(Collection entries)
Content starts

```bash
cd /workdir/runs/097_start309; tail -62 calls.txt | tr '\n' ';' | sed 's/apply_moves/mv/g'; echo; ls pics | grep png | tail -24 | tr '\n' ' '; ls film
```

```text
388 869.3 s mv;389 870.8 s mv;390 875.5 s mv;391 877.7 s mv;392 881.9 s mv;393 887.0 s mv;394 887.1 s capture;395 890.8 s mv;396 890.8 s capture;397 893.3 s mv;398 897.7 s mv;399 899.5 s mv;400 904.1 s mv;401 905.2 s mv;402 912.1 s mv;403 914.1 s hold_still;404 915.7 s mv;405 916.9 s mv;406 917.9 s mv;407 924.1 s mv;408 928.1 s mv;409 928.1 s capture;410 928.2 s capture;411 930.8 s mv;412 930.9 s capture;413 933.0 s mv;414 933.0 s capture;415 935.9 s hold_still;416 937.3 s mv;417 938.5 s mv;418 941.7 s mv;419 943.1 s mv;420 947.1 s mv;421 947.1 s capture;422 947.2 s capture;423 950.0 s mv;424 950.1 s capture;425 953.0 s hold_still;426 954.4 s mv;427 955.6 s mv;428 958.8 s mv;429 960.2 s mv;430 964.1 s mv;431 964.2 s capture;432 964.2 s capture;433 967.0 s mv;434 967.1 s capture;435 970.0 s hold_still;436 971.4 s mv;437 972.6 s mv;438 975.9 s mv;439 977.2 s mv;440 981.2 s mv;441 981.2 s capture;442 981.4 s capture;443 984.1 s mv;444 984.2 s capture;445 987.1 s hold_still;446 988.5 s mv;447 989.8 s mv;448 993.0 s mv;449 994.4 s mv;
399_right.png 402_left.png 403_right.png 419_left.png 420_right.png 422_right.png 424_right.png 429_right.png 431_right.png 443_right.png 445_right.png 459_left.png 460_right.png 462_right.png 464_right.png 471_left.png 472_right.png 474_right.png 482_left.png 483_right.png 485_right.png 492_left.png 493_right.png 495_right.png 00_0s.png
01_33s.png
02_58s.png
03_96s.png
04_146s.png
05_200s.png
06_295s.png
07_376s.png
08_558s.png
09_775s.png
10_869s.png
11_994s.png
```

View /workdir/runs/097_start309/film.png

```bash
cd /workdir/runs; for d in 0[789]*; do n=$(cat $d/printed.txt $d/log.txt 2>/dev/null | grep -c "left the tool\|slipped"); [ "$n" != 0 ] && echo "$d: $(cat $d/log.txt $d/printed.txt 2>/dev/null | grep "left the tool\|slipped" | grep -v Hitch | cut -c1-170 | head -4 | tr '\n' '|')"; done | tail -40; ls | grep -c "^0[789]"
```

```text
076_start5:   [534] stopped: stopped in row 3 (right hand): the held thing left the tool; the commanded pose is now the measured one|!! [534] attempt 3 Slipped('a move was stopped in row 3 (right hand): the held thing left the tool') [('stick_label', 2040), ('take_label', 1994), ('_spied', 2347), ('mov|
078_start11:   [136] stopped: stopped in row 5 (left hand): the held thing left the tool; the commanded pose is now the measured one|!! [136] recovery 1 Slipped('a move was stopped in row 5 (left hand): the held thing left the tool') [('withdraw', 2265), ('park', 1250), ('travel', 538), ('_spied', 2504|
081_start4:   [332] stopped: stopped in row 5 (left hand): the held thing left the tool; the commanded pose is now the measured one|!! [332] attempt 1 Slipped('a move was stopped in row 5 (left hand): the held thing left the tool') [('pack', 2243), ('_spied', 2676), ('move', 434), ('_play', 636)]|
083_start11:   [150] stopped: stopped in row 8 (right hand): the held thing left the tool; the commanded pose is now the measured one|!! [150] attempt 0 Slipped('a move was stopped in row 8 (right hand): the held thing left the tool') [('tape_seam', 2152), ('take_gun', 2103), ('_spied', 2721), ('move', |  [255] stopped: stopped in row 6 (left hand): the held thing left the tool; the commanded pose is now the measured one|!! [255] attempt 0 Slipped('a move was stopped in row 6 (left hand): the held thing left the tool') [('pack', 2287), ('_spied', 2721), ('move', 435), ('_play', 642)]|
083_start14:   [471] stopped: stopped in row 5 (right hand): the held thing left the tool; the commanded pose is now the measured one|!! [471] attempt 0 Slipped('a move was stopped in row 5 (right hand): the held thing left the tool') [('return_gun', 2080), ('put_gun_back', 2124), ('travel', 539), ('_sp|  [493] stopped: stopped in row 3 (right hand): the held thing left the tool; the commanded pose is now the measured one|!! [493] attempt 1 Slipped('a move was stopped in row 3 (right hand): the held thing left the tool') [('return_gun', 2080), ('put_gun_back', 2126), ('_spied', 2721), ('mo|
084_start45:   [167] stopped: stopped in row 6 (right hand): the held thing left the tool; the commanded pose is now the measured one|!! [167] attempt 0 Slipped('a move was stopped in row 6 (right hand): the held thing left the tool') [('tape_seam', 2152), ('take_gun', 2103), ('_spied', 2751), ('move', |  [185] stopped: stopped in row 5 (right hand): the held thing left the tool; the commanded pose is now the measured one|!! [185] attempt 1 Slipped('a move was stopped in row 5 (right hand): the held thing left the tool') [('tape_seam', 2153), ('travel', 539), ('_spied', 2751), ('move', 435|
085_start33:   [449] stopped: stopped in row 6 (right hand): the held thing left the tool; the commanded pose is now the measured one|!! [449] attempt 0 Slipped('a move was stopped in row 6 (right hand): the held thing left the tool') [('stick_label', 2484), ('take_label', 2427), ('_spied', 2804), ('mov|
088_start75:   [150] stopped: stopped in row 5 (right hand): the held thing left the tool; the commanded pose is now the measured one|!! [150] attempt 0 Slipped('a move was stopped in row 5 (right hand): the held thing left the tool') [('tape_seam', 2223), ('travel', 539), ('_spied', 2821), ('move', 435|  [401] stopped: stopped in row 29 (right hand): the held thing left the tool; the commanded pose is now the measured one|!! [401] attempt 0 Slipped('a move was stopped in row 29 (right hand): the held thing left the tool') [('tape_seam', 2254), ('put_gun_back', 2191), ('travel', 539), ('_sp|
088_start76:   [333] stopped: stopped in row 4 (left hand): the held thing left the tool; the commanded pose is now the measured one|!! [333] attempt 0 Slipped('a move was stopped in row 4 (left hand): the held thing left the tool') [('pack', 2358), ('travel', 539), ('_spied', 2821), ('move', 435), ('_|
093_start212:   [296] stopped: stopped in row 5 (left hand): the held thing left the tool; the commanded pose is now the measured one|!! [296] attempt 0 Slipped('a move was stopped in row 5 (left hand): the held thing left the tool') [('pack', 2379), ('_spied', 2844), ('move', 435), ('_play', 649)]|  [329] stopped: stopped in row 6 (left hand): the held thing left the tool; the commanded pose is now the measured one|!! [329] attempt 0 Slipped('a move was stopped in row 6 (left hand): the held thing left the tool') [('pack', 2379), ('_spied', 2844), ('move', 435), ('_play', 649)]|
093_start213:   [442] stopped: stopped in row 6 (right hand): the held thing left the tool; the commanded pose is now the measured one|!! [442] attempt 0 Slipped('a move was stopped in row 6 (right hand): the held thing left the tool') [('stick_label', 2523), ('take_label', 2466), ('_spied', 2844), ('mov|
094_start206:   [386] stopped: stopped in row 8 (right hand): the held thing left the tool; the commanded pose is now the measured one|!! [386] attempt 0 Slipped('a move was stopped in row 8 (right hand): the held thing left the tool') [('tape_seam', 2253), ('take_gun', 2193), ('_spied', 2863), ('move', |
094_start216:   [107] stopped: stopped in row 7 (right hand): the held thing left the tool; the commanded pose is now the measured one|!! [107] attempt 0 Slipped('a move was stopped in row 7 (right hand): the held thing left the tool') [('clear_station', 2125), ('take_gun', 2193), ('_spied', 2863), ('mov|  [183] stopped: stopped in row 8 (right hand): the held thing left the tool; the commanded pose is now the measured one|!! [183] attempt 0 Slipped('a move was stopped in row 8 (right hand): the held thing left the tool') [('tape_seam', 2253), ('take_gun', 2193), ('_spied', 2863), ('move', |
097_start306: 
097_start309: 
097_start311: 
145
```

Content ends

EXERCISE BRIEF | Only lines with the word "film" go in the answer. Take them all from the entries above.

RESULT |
cd /workdir/runs/097_start309; tail -62 calls.txt | tr '\n' ';' | sed 's/apply_moves/mv/g'; echo; ls pics | grep png | tail -24 | tr '\n' ' '; ls film
View /workdir/runs/097_start309/film.png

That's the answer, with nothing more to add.